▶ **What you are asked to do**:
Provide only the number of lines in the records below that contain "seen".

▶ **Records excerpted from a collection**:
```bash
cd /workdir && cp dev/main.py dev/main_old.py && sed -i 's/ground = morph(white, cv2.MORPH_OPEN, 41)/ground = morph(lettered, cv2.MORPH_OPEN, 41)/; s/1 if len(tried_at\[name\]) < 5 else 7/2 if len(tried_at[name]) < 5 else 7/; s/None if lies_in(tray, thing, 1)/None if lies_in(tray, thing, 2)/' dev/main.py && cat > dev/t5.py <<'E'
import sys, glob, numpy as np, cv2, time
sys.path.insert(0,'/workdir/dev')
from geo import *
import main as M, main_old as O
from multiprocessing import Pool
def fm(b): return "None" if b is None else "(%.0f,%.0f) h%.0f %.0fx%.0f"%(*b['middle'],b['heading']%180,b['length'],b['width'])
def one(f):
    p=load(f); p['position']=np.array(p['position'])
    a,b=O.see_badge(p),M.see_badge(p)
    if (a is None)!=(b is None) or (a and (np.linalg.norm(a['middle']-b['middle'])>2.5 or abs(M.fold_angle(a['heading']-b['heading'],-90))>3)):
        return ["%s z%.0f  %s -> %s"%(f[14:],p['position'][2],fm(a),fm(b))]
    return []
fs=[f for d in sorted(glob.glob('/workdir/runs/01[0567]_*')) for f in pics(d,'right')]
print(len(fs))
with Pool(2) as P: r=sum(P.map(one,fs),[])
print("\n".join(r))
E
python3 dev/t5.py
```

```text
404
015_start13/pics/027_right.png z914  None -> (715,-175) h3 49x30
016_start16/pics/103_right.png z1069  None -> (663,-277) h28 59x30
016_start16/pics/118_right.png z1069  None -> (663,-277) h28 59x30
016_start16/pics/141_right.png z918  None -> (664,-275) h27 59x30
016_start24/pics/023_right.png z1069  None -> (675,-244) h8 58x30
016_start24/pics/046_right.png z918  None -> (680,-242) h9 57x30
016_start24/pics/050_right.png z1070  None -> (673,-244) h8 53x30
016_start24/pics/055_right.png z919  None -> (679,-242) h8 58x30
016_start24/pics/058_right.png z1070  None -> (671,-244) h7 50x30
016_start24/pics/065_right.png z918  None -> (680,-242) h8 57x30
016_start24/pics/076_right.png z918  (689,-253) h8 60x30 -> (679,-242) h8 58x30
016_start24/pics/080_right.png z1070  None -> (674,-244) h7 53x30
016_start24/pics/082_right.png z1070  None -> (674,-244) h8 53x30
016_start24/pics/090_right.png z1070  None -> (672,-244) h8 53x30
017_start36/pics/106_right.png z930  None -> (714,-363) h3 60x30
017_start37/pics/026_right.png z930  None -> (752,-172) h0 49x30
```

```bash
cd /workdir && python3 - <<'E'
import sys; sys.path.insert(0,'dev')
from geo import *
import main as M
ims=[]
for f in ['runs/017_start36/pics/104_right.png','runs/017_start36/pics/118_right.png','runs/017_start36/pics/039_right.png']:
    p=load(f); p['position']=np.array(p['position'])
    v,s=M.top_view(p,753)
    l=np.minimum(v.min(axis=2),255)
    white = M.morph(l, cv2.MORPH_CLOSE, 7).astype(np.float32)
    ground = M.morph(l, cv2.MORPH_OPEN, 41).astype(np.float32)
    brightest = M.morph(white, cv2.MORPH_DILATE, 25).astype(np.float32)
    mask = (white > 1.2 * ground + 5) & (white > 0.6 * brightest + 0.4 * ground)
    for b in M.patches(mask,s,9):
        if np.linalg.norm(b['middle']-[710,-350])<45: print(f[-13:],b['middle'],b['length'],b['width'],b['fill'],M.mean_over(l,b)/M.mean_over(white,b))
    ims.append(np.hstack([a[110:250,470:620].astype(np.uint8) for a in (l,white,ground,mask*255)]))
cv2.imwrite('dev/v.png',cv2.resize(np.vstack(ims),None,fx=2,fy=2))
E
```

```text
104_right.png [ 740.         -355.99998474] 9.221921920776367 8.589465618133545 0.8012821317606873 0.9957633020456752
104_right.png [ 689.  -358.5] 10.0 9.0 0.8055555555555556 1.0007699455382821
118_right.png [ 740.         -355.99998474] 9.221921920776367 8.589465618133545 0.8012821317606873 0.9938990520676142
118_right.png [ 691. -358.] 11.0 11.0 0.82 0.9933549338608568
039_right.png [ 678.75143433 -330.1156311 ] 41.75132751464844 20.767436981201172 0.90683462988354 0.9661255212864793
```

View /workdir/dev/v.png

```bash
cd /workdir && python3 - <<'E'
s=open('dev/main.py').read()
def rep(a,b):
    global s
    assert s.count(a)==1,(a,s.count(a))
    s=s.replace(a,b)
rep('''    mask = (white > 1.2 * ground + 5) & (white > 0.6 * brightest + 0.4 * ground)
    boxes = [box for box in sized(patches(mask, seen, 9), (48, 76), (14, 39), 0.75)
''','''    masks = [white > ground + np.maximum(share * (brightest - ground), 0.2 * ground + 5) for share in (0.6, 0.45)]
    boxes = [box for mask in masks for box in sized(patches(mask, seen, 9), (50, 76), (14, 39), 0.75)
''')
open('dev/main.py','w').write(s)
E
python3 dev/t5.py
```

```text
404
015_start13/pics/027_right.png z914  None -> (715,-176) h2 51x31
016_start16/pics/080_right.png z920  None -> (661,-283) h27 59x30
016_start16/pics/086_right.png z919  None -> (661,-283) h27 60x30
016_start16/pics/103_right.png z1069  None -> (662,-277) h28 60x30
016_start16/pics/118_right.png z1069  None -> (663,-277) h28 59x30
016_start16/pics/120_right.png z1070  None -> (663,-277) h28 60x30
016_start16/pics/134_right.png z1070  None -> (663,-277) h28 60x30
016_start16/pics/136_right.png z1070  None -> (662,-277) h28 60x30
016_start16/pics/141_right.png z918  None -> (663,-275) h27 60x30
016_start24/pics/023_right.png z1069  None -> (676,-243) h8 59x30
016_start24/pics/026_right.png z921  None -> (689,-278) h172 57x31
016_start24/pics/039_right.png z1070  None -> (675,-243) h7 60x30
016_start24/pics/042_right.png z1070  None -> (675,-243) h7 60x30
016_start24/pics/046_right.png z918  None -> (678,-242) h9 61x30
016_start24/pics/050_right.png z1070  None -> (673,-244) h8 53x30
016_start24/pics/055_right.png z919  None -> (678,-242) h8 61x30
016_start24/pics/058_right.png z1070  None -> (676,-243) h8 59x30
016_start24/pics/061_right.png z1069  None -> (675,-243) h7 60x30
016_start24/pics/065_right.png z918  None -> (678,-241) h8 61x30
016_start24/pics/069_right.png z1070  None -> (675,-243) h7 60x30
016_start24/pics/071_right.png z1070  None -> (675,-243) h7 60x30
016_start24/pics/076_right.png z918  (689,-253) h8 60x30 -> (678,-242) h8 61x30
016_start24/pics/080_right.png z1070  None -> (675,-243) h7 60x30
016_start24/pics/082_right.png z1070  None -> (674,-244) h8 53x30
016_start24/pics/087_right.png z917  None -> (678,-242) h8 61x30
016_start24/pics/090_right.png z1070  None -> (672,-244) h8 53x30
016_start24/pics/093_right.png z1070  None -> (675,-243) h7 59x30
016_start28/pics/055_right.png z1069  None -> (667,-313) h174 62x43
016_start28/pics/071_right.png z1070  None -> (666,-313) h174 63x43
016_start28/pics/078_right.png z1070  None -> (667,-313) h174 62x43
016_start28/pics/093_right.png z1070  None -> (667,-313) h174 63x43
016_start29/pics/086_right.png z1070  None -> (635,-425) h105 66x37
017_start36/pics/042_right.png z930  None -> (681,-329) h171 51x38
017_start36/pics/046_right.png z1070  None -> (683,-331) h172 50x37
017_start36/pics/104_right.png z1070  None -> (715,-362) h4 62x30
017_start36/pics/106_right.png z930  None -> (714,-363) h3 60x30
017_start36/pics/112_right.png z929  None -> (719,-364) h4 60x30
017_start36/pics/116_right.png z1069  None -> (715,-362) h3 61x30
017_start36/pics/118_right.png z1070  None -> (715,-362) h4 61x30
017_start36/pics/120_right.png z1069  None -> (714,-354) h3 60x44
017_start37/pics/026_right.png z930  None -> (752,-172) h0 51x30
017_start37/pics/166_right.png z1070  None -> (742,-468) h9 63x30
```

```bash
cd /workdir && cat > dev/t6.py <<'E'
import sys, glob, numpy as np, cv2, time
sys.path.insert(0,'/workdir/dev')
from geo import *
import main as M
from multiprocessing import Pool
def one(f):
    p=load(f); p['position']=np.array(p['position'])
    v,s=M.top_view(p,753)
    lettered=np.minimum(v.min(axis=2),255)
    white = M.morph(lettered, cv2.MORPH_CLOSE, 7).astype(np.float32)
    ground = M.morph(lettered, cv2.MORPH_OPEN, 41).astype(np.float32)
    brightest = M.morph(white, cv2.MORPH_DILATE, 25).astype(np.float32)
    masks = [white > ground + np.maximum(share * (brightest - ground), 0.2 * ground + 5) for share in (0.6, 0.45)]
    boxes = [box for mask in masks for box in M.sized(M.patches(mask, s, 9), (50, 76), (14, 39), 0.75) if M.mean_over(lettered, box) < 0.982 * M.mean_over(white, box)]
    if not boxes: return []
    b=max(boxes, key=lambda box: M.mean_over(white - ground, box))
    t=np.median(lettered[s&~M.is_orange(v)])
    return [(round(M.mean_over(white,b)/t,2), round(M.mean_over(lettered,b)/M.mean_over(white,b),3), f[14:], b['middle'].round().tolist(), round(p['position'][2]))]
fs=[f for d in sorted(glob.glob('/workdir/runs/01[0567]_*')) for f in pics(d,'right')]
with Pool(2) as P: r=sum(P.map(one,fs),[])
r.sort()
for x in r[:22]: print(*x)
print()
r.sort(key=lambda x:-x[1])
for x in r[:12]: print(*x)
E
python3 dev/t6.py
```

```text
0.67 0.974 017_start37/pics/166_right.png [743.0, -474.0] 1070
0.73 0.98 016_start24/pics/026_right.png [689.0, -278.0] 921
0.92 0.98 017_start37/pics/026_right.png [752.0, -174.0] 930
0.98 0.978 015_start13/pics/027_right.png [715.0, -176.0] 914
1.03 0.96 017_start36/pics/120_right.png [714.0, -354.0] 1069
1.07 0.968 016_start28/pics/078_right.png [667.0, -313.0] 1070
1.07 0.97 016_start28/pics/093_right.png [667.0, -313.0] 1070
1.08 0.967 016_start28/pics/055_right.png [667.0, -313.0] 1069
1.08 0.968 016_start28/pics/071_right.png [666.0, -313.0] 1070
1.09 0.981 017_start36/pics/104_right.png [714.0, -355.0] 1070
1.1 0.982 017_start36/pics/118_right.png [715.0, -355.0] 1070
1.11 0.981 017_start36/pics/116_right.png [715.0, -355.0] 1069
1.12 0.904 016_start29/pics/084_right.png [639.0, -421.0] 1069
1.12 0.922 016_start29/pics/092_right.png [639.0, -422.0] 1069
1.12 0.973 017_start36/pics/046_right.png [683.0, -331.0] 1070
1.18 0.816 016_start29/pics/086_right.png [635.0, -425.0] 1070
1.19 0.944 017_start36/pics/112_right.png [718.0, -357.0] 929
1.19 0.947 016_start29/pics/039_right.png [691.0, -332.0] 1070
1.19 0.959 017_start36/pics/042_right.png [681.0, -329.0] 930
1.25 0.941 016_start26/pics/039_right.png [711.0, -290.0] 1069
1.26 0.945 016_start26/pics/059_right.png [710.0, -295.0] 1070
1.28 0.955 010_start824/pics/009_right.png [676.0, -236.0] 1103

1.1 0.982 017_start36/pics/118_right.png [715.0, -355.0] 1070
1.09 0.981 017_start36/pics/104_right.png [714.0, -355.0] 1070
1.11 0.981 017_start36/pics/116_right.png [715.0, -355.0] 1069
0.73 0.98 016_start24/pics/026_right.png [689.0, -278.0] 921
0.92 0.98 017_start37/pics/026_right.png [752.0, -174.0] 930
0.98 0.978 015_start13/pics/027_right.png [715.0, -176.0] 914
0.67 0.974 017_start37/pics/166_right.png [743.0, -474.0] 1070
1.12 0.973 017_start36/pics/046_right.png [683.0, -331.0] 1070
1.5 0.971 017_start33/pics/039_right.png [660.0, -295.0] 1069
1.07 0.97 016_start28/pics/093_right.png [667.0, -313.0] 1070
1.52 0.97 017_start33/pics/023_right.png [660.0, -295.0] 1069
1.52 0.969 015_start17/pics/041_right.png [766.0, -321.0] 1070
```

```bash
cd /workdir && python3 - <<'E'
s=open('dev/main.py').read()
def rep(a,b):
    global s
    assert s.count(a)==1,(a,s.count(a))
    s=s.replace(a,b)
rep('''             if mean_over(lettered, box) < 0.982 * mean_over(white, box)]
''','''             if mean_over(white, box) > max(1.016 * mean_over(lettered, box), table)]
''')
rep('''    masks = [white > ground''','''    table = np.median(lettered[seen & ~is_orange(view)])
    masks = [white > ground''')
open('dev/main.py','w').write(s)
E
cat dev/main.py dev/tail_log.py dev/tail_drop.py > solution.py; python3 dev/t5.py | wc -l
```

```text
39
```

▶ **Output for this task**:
3